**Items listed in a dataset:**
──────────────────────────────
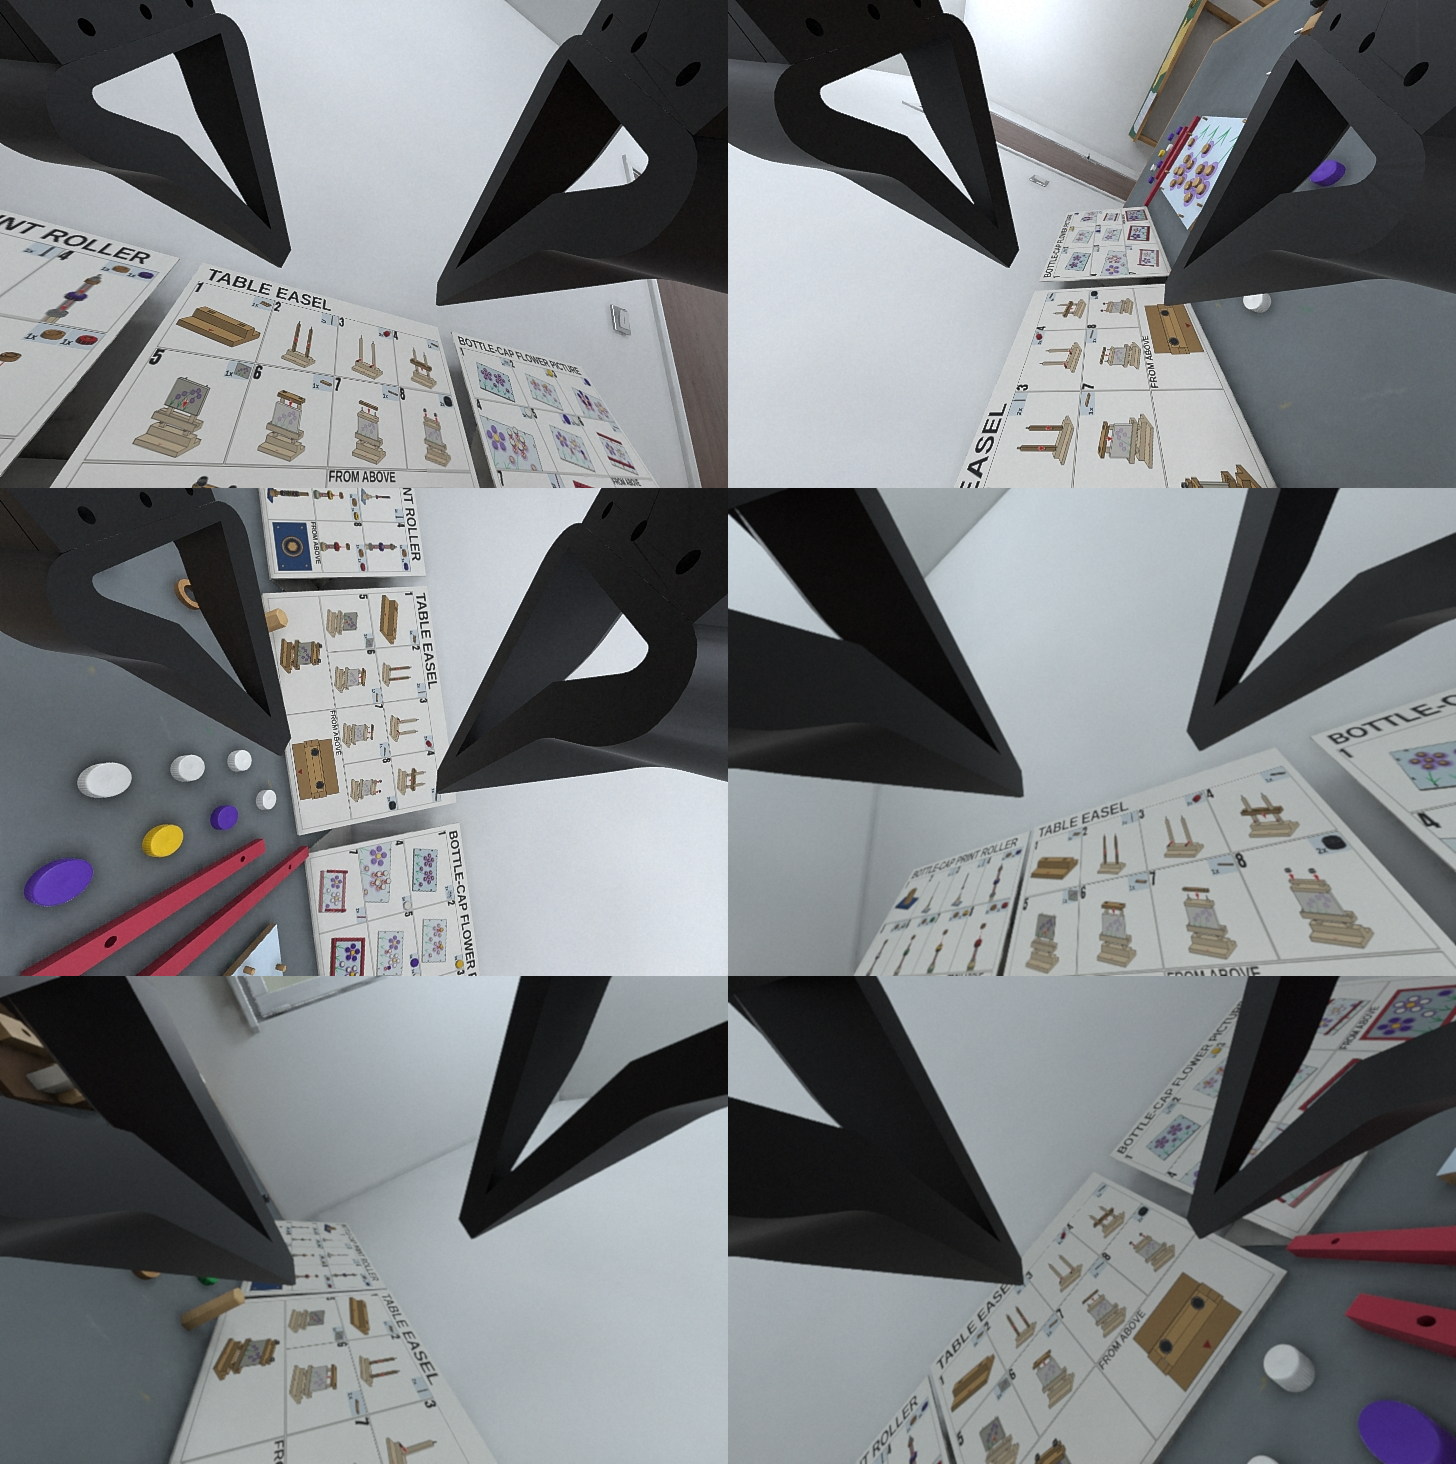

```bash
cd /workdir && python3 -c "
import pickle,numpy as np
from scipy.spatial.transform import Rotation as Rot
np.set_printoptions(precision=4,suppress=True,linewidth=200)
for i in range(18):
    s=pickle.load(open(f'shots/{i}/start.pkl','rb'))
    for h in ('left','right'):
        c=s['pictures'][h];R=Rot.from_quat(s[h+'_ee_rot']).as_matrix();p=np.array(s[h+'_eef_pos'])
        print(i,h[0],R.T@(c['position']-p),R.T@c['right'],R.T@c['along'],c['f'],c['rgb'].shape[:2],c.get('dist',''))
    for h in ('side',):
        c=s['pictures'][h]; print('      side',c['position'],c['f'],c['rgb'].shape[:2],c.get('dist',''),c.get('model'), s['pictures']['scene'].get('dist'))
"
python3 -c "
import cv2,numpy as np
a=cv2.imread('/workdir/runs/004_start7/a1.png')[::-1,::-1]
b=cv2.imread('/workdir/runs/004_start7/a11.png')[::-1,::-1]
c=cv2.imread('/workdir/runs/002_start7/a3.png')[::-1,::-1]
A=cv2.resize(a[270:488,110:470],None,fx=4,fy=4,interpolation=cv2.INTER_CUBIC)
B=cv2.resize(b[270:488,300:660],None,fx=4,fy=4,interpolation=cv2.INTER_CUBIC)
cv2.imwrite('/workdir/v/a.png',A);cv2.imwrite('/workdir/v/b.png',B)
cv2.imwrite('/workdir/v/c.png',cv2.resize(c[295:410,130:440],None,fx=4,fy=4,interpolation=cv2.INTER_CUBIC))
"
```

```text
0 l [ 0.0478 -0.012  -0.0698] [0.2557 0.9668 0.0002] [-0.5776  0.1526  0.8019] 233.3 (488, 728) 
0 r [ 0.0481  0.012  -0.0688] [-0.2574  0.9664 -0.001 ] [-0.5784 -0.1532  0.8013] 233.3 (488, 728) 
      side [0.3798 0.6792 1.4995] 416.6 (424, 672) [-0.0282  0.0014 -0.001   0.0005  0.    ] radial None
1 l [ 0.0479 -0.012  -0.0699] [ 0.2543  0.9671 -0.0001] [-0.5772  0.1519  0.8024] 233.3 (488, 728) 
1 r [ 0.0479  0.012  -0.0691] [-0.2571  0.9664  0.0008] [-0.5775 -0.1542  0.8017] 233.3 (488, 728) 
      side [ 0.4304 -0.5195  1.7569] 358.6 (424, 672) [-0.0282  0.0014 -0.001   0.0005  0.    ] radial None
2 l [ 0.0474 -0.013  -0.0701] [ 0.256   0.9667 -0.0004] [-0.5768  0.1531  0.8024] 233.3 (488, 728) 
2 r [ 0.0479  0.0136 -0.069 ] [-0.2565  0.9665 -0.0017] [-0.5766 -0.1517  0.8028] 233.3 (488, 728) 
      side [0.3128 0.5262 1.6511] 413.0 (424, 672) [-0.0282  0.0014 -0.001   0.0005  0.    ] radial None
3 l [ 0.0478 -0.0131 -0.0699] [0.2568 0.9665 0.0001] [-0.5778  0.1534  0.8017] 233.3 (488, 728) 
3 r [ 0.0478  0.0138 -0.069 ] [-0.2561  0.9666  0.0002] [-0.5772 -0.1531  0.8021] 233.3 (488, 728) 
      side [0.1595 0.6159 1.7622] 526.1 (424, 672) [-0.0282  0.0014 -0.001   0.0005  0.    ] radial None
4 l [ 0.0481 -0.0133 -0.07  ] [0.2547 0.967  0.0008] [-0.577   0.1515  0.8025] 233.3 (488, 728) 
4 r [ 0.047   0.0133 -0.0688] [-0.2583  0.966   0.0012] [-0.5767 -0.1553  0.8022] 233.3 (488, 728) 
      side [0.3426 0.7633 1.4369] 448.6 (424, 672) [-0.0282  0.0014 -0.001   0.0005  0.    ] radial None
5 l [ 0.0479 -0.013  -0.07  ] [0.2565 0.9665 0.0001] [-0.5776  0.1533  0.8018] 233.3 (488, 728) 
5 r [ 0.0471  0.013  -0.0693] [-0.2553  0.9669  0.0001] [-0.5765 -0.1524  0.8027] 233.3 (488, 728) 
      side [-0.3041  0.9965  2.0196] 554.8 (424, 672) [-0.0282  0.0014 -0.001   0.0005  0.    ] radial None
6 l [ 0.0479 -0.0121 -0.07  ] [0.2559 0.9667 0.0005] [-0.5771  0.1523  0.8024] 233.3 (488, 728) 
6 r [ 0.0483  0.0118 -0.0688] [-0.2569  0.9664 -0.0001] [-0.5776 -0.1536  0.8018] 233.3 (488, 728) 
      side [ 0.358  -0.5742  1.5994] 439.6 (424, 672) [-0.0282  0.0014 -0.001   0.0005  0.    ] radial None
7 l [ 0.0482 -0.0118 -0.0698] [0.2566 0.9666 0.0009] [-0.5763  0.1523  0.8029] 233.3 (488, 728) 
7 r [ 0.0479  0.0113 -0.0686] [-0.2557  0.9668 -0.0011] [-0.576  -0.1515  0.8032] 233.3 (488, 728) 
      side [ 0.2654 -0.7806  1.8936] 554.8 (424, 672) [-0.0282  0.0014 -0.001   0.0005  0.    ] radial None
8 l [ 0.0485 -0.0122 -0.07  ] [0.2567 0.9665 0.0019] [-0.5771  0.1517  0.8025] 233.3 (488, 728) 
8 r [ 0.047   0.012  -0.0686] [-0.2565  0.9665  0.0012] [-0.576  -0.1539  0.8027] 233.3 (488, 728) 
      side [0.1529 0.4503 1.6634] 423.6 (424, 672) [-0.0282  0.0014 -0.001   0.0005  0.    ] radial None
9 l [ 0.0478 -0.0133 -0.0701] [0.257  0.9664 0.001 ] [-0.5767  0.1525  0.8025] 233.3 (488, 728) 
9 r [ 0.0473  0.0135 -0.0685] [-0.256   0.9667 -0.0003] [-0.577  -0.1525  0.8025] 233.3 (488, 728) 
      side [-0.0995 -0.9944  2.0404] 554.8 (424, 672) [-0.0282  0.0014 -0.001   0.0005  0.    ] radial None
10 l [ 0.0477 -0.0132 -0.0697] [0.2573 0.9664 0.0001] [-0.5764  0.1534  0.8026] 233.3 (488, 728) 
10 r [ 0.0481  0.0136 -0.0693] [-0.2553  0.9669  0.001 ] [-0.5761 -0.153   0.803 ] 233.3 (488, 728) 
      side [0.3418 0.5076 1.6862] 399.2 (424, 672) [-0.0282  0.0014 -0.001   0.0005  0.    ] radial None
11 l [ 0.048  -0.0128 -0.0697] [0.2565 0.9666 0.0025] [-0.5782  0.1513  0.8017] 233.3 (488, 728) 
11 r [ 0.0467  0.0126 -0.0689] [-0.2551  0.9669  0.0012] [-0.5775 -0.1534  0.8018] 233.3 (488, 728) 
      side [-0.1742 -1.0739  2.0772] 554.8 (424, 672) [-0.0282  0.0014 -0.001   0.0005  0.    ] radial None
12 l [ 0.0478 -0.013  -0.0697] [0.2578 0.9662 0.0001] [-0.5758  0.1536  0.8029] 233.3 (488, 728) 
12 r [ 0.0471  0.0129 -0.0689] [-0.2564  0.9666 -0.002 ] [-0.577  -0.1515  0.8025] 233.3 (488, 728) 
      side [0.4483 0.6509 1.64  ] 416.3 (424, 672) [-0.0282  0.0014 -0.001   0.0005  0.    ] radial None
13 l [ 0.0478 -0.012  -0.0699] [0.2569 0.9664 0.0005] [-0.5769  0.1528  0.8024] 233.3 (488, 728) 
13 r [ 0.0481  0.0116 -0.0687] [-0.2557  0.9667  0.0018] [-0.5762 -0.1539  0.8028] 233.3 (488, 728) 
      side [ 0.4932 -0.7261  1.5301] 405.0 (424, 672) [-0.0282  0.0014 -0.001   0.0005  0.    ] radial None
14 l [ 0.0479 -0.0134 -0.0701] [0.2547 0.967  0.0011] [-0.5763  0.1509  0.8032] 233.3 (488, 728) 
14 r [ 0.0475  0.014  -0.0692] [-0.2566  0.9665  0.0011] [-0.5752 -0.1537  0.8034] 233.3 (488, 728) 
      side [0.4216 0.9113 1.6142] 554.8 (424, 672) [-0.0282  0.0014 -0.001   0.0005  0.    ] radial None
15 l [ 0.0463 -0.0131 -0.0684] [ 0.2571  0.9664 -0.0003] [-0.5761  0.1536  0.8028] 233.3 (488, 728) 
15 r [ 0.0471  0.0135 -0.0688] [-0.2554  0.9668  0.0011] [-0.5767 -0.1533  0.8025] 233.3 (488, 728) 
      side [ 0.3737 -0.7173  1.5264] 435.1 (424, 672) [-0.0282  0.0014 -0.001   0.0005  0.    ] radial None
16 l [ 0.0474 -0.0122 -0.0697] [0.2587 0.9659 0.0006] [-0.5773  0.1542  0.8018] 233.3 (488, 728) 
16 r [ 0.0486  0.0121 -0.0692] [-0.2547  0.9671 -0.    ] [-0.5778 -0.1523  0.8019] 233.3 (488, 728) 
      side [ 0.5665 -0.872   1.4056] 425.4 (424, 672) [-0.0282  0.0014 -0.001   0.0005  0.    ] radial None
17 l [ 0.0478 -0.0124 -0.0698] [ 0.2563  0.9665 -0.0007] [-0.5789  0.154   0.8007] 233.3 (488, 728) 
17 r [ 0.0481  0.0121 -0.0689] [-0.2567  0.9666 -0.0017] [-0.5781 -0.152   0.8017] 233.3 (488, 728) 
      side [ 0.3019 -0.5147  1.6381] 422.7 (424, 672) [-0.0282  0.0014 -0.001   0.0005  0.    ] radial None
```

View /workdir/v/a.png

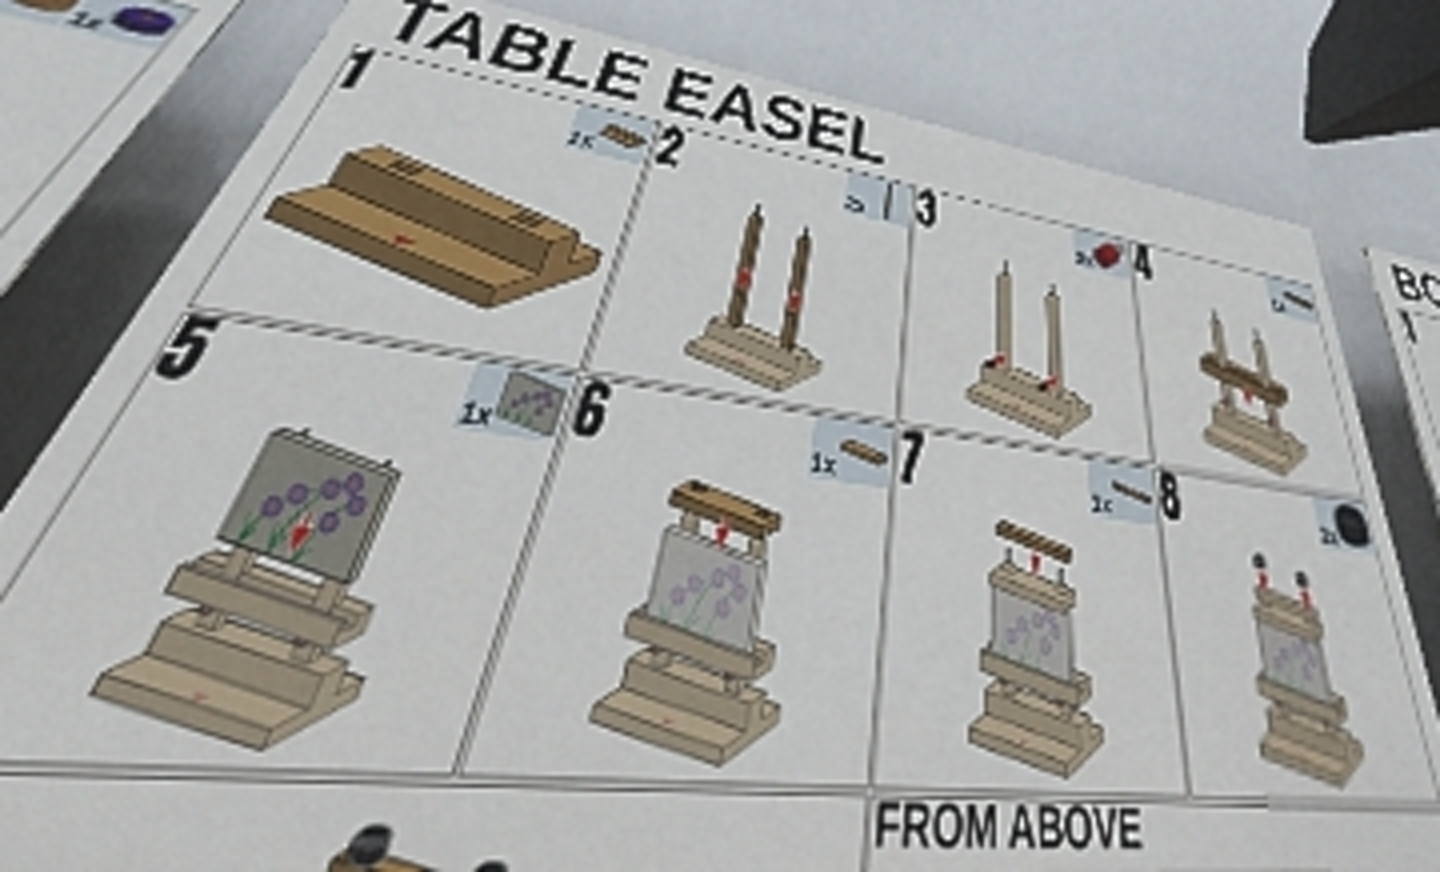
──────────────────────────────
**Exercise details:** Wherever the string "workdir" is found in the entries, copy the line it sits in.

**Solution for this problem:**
cd /workdir && python3 -c "
a=cv2.imread('/workdir/runs/004_start7/a1.png')[::-1,::-1]
b=cv2.imread('/workdir/runs/004_start7/a11.png')[::-1,::-1]
c=cv2.imread('/workdir/runs/002_start7/a3.png')[::-1,::-1]
cv2.imwrite('/workdir/v/a.png',A);cv2.imwrite('/workdir/v/b.png',B)
cv2.imwrite('/workdir/v/c.png',cv2.resize(c[295:410,130:440],None,fx=4,fy=4,interpolation=cv2.INTER_CUBIC))
View /workdir/v/a.png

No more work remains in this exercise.